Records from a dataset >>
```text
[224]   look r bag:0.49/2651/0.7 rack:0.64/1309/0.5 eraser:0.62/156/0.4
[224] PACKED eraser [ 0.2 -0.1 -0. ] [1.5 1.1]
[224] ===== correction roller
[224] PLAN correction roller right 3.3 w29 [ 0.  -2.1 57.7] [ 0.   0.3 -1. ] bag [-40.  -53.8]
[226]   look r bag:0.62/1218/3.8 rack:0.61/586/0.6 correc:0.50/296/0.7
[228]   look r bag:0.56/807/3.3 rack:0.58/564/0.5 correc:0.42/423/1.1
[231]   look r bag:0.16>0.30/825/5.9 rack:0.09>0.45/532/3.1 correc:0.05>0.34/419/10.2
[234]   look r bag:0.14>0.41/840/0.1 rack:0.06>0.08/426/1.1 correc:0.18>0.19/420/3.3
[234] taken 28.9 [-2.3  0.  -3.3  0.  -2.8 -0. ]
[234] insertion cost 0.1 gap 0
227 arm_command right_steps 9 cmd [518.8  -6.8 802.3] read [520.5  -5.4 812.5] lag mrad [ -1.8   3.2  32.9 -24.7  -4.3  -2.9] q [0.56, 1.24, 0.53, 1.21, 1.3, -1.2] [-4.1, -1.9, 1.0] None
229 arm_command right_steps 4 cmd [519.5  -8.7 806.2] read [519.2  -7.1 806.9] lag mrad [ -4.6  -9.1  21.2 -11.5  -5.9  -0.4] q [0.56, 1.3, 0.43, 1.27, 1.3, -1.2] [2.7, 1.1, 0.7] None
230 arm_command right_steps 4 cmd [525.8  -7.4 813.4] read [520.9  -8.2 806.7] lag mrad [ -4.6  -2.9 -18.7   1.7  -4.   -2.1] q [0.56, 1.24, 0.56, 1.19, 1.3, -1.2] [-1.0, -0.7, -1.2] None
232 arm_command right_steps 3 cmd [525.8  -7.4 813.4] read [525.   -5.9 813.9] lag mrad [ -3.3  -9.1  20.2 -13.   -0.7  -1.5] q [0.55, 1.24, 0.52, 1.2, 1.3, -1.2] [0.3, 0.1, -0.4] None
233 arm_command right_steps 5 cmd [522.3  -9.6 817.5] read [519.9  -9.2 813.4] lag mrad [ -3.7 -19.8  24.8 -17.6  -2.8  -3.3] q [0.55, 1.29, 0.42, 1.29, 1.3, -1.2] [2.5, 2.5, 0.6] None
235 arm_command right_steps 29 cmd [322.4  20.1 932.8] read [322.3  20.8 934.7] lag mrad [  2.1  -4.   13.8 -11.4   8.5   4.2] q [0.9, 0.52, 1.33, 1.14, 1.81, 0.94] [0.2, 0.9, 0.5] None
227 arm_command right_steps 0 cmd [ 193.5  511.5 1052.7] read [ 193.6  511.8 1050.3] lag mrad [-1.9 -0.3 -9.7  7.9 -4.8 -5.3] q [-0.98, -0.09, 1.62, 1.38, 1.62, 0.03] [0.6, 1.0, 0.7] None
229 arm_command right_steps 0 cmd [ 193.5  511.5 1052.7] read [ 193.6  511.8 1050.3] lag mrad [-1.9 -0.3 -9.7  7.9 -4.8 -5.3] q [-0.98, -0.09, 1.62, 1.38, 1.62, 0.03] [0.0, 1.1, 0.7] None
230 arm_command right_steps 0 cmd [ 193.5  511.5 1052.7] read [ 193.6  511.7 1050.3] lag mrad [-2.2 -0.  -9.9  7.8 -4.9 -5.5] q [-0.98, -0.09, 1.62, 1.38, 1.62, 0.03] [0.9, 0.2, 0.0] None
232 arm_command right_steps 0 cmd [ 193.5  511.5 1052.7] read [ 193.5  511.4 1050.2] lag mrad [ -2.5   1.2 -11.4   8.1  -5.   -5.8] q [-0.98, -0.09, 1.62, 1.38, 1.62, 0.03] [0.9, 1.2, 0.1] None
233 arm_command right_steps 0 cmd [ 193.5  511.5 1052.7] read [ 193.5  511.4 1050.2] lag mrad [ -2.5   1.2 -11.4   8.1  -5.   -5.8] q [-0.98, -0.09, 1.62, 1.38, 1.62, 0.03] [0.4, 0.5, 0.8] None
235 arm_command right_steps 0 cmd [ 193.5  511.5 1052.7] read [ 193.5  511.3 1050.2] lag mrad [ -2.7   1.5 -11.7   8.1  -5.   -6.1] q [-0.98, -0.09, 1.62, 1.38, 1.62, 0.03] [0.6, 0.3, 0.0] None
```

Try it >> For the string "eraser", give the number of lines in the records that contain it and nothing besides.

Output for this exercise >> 2